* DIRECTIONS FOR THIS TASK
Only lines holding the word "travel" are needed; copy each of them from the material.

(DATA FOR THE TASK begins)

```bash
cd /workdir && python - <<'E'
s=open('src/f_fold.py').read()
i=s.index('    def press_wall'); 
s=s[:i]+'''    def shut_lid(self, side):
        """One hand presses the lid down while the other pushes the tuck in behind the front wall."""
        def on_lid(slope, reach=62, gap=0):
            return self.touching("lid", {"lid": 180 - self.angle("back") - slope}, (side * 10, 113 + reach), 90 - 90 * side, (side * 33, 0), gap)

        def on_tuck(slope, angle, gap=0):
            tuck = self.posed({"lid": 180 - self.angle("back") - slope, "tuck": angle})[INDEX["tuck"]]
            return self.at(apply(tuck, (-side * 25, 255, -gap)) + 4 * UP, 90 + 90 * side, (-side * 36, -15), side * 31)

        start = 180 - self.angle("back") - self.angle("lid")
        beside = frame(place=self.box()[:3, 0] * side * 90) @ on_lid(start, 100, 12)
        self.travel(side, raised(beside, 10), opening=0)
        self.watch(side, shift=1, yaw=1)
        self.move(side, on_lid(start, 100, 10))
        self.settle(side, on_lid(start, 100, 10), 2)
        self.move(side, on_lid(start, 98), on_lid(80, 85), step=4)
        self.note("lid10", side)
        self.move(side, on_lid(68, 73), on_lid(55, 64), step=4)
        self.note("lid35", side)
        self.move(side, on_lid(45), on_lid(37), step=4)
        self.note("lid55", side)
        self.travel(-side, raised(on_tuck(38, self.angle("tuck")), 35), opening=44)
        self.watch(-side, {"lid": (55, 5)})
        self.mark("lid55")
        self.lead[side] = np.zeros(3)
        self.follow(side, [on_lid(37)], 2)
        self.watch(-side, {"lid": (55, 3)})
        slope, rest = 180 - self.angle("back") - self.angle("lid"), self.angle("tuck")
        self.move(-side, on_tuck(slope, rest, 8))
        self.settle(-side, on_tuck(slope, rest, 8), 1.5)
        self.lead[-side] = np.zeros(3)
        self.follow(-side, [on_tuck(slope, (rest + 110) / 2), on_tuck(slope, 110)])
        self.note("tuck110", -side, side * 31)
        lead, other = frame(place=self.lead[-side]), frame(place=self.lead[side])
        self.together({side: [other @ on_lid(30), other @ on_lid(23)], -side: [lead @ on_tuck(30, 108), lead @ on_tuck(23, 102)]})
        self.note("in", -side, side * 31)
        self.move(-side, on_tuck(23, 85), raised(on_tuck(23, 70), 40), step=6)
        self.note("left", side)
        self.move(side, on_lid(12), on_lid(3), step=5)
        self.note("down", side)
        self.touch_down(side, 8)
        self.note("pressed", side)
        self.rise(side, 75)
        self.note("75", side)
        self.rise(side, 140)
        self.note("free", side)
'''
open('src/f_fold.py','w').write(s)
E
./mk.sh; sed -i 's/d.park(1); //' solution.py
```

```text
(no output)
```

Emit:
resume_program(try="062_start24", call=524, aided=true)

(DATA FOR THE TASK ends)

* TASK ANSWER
        self.travel(side, raised(beside, 10), opening=0)
        self.travel(-side, raised(on_tuck(38, self.angle("tuck")), 35), opening=44)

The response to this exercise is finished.